FIG. 2 is a conceptual diagram showing a state in which the box-shaped resin molded product is divided into minute elements when the present invention is applied to the box-shaped resin molded product.

FIG. 3 is a conceptual diagram showing a comparison between the box-shaped resin molded product shown in FIG. 2 assuming that there is no mold and the case where there is a mold.

FIG. 4 is a conceptual diagram showing a portion of the box-shaped resin molded product shown in FIG. 2 where a frictional force is generated with respect to mold release.
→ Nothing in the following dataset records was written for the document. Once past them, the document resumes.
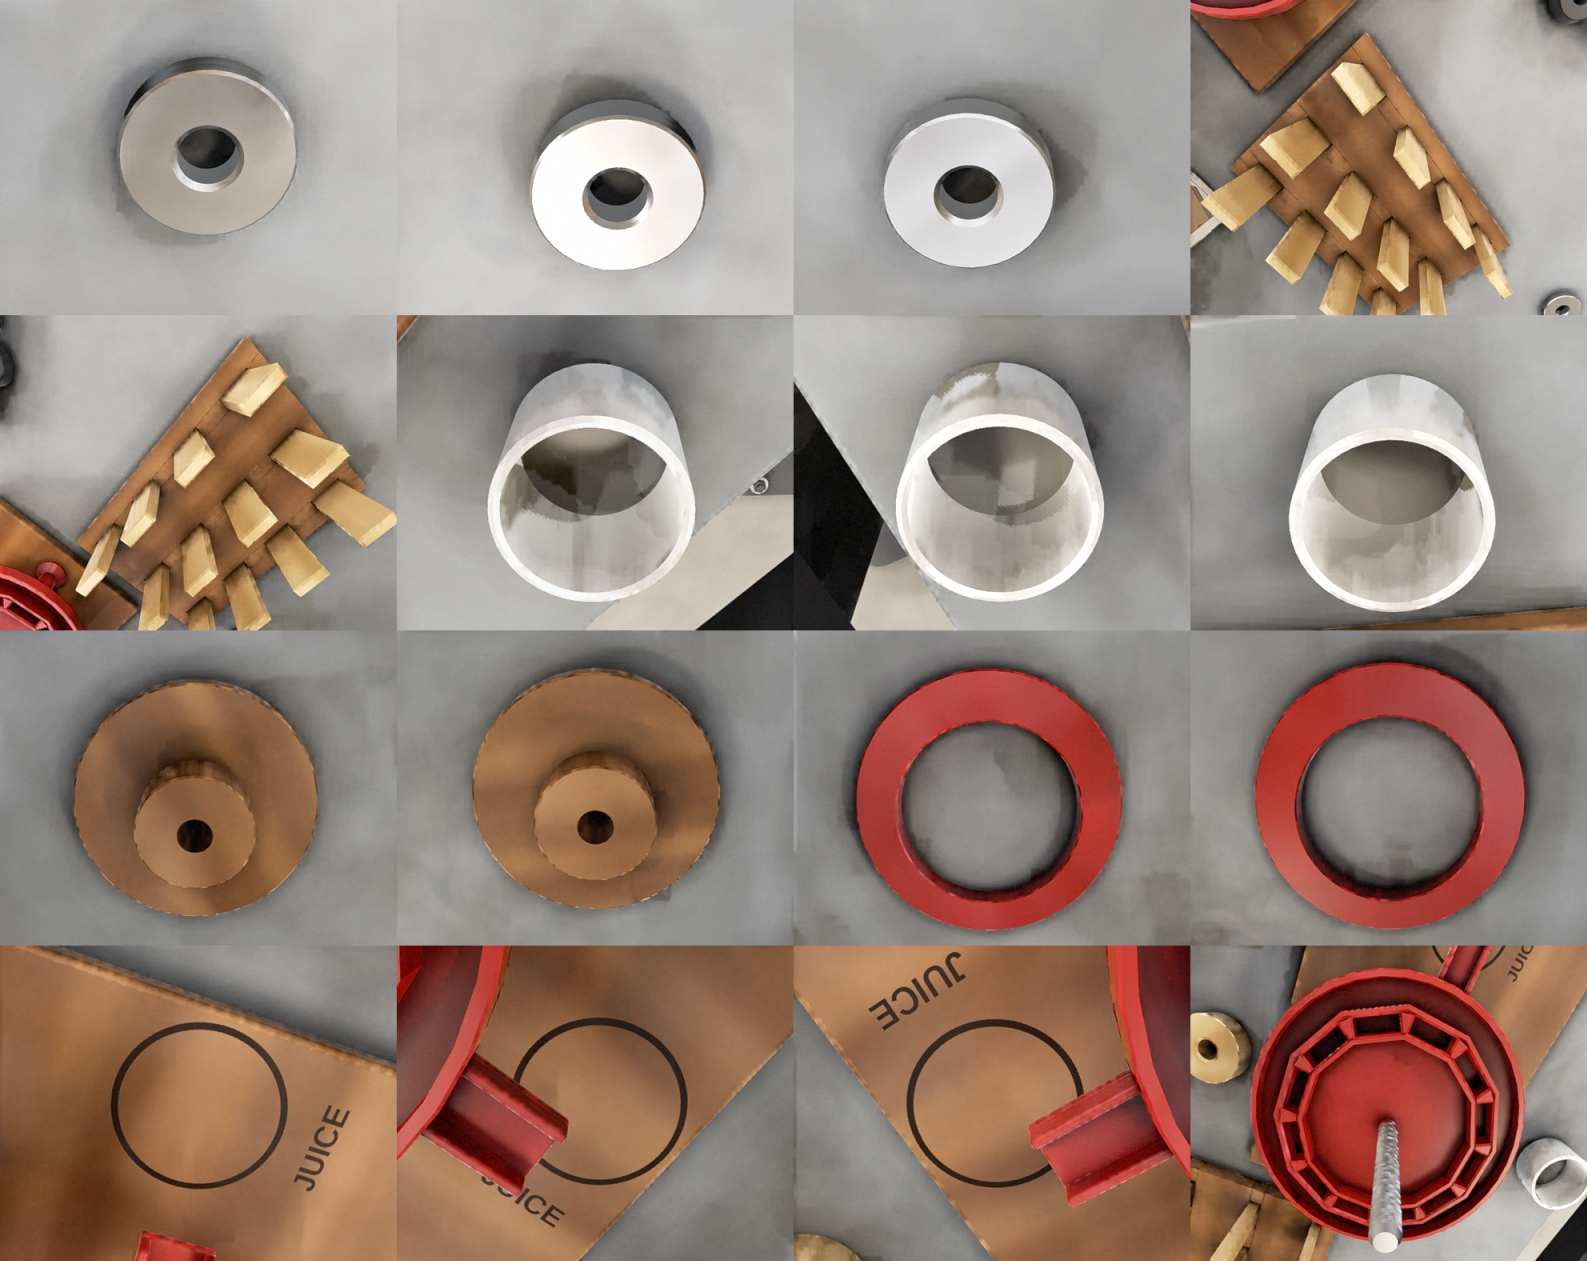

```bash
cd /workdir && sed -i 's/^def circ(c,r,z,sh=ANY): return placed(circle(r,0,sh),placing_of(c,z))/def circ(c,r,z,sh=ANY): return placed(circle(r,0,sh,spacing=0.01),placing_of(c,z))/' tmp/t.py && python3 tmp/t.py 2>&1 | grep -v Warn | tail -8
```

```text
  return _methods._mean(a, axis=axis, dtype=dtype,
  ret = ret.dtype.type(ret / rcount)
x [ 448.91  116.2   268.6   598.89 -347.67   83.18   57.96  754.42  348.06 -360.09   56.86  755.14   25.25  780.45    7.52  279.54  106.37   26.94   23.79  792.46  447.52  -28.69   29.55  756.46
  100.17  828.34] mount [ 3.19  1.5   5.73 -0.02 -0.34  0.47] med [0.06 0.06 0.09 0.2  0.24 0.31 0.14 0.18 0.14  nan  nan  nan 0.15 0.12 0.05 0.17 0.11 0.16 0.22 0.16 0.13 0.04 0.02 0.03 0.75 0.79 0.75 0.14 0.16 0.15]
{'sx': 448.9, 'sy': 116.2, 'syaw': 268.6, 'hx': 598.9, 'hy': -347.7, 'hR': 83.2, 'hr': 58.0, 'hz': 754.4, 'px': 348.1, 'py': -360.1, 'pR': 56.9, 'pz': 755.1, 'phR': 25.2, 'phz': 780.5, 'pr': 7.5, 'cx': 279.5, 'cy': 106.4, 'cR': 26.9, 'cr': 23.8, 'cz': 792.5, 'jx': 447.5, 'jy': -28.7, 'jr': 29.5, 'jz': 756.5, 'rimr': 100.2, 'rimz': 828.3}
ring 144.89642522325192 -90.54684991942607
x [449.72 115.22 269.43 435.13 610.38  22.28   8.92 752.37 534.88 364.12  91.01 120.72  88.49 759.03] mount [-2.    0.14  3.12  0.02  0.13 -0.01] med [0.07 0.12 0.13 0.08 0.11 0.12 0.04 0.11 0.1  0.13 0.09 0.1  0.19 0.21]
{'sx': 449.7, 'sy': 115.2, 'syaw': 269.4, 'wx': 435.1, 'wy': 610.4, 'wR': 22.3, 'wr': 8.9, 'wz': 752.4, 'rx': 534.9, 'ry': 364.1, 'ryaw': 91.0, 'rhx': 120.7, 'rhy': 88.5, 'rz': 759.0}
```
FIG. 5 is a conceptual diagram exaggeratedly showing a state in which the box-shaped resin molded product shown in FIG. 2 is deformed by a protrusion pin at the time of release.

[Explanation of symbols]

10 Box-shaped resin molded product 20 Minute element S Shape of box-shaped resin molded product assuming that there is no mold S'Shape of box-shaped resin molded product constrained by mold X Protrusion direction A Action of frictional force Part B protruding pin position

Claims (3)

[Claims] 1. The shape of a resin molded product is divided into a plurality of minute elements, and the shrinkage strain at the time of releasing the resin molded product from the mold is determined for each of these minute elements, and the shrinkage for each minute element is calculated. From the strain and the restraint conditions by the mold, the reaction force R generated on the mold surface against the contraction of the resin is determined, and the frictional force F of the mold surface is determined from the reaction force R. A method for designing an injection-molded resin-molded product, wherein the position or the number of ejection pins at the time of release is set based on the distribution and size of the resin-molded product. 2. At least one of a restraint condition corresponding to the frictional force F, a load corresponding to the frictional force F, and a rigidity corresponding to the frictional force F, and a protrusion load of the protrusion pin when the resin molded product is ejected. The deformation, stress, and strain generated in the resin molded product are obtained, and the molding conditions such as the shape such as the wall thickness of the resin molded product or the protrusion time are set based on these deformation, stress, and strain. Injection molding resin molded product design method. 3. The deformation, stress and strain generated in the resin molded product when the resin molded product is ejected are obtained, and further the contraction and the deformation state until reaching the room temperature equilibrium state are obtained, and these deformation, stress and strain are calculated. The method for designing an injection-molded resin-molded product according to claim 2, wherein the shape such as the wall thickness of the resin-molded product is set based on the contracted or deformed state.